On 15. 7. 2026 12:06, Daniel Sahlberg wrote:
Den tis 14 juli 2026 kl 17:40 skrev <[email protected]>:
Author: kotkov
Date: Tue Jul 14 15:40:10 2026
New Revision: 1936137
Log:
* branches/1.15.x/STATUS: Add separate sections for release
blocker candidates
and changes that cannot go to a later 1.15.x release (we used
this pattern
in 1.9.x/STATUS, should be useful here as well).
Put all current nominations into the "other" section.
Modified:
subversion/branches/1.15.x/STATUS
Modified: subversion/branches/1.15.x/STATUS
==============================================================================
--- subversion/branches/1.15.x/STATUS Tue Jul 14 15:38:15 2026
(r1936136)
+++ subversion/branches/1.15.x/STATUS Tue Jul 14 15:40:10 2026
(r1936137)
@@ -12,8 +12,14 @@ delay a release, etc.
Status of 1.15.0:
-Candidate changes:
-==================
+Release blockers for 1.15.0:
+============================
+
+Candidate changes that cannot go into a later 1.15.x:
+=====================================================
+
+Other candidate changes:
+========================
These headlines break the backport scripts (libraries
/tools/dist/backport/*.py and the associated scripts in /tools/dist/).

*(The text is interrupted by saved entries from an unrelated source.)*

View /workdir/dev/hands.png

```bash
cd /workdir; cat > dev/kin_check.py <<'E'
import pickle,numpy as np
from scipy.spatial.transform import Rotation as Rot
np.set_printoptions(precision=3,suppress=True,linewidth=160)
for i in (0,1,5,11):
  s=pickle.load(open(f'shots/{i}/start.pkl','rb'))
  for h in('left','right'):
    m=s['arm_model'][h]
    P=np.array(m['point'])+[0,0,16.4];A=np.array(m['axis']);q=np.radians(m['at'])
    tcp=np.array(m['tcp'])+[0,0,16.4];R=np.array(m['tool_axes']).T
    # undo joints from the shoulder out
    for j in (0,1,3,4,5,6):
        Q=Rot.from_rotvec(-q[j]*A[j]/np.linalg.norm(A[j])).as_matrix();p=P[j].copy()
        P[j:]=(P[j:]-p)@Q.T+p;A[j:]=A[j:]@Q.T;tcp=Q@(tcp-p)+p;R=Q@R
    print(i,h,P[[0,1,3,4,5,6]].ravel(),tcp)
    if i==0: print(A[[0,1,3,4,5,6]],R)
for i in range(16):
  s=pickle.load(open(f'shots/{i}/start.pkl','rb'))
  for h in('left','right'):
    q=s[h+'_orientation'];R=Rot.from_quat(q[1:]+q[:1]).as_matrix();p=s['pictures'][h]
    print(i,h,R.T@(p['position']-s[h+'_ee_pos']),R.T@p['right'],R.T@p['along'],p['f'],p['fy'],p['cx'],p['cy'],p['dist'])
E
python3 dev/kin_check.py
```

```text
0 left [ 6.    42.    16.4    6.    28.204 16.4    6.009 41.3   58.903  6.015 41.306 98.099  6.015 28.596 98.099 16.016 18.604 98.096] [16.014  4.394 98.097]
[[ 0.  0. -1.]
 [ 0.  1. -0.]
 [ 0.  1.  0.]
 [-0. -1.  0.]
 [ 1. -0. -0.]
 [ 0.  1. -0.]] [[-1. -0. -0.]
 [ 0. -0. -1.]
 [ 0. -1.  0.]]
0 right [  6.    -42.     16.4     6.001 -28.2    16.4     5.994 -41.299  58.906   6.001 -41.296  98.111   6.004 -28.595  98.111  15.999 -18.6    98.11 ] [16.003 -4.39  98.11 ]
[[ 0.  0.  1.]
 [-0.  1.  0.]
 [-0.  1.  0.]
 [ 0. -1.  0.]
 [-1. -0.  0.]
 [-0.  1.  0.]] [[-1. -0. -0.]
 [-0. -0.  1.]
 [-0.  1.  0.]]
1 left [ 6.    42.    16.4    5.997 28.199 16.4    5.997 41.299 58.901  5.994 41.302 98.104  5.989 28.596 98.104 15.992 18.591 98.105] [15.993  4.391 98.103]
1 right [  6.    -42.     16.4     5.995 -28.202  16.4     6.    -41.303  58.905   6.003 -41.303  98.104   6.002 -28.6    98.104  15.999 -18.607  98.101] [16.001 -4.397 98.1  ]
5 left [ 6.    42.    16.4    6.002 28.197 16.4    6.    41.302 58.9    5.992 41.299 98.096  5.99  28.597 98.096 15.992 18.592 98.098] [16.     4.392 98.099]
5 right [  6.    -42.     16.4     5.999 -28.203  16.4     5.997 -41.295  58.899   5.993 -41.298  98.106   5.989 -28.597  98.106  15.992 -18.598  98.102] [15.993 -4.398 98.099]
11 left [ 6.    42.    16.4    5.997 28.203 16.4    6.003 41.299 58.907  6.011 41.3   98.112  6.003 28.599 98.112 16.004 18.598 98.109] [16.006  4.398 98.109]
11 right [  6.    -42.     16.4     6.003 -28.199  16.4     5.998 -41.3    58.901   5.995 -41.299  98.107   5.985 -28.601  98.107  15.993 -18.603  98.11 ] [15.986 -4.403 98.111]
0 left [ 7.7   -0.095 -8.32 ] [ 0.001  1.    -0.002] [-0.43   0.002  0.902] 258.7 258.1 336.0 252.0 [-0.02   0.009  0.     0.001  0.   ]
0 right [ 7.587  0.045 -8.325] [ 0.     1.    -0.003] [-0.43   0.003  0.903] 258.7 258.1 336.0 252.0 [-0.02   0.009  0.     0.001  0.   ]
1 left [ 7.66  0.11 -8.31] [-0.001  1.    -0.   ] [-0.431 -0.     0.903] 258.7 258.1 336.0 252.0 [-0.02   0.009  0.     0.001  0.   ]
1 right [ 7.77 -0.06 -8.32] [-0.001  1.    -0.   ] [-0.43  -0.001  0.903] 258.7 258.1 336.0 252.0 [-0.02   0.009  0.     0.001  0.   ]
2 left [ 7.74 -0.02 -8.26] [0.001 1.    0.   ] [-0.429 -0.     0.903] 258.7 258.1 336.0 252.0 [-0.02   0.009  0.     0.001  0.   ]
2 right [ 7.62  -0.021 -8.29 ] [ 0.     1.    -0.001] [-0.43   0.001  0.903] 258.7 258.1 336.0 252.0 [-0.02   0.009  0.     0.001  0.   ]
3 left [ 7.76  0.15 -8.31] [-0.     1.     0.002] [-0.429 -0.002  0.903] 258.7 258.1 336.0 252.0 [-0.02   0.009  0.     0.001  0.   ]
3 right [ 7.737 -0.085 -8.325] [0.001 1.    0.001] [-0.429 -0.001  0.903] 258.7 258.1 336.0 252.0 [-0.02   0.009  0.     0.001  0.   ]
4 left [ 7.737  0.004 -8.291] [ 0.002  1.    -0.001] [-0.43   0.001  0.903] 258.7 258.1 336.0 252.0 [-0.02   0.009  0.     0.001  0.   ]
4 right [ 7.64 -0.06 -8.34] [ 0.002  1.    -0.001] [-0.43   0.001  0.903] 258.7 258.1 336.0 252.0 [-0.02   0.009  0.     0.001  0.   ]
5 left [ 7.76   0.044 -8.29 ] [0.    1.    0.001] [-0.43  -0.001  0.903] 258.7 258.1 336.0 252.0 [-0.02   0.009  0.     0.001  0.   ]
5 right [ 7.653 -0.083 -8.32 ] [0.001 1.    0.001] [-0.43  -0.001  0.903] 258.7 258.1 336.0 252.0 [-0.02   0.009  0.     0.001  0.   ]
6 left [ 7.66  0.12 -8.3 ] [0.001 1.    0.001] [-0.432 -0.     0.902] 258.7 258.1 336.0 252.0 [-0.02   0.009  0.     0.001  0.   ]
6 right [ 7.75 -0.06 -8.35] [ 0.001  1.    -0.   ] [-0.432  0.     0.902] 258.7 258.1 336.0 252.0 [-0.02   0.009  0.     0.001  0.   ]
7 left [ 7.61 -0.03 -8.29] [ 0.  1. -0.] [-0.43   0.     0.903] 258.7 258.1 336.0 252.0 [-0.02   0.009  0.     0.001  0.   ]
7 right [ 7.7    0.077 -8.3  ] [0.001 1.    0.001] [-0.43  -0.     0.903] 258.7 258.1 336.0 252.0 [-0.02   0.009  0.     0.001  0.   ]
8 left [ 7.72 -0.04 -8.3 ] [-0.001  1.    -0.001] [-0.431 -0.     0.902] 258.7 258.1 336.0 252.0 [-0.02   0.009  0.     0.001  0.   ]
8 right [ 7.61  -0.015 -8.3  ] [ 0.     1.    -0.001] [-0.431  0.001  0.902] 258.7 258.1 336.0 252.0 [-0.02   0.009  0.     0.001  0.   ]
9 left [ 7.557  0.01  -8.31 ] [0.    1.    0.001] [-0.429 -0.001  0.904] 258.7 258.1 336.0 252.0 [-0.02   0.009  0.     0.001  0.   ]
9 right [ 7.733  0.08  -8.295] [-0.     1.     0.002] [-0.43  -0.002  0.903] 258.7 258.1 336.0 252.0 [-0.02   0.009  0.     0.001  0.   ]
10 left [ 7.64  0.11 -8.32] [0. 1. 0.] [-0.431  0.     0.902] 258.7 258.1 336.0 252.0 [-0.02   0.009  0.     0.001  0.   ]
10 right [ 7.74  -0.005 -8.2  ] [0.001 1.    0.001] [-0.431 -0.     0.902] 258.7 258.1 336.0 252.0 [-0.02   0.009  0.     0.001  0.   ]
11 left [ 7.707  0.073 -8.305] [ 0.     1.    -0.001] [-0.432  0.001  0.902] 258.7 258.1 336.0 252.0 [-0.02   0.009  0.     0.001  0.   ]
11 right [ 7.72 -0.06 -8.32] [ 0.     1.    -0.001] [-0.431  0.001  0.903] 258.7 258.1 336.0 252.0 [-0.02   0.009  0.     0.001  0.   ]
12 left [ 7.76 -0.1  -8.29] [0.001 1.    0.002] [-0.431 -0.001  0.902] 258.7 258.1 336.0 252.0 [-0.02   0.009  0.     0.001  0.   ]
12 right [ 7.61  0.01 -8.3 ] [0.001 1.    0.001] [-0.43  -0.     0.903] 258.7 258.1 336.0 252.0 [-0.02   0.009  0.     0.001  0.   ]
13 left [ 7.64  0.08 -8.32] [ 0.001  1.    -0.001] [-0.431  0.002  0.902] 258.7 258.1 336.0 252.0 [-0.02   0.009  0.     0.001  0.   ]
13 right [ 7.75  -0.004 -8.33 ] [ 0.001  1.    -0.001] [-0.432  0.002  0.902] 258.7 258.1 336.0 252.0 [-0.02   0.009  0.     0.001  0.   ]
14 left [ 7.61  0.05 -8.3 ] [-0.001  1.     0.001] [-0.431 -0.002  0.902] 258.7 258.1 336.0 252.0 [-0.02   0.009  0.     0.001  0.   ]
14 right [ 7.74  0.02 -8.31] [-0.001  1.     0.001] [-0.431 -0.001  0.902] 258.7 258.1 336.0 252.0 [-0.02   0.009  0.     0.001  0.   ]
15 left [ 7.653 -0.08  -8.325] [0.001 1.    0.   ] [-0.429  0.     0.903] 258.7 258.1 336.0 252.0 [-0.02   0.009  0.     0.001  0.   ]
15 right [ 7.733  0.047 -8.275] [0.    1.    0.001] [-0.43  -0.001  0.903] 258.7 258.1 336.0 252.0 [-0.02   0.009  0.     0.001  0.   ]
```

More specifically, /tools/dist/backport/status.py (the library
responsible for parsing STATUS) is looking for the headline "Candidate
changes:". Any unknown headlines are kept as-is, so at least it didn't
munch any existing nominations.
I tried this out in the recent 1936154-1936156. When the script added
the nomination, it looked for a "Candidate changes:" headline and when
one wasn't found, it added one last (see [1]).
I've updated the script in r1936159, changing it to first look for
Other candidate changes and, if that fails, look for Candidate changes
(adding the header if not found). I think that should work well
enough, we can support either the "x.y.0 format" (as it is currently)
or "z.y.z with z>0". The script doesn't support adding a nomination as
a release blocker or as a "cannot go into a later.." but I think it
isn't very high priority.
merge-approved-backports.py seems to work fine, it only looks for
"Approved changes" and keep the remaining headers. It doesn't care
about the order of the headers. r1936156 was done by
running merge-approved-backports.py.
Does this change look ok?
It fails the rule that parsing should be immune to expected content
changes. The "Approved changes" heading should always be there, STATUS
file is invalid if it's not; and traditionally we've always had it at
the end of the file.
Your change adapted to this single specific modification of the section
headers. The next, slightly different modification will break the script
again. I really think the safest way is to always insert nominations
before "Approved changes" and to fail if that heading isn't there. If
the headings in the file make that insertion dubious, then the heading
order should be fixed anyway. In the meantime, review of the diff before
commit is kind of expected.
Yes, I've looked at the script and I'm aware that the parsing code is
opaque and complex. I didn't say my proposal leads to a simple change.
But it does make the script more future proof.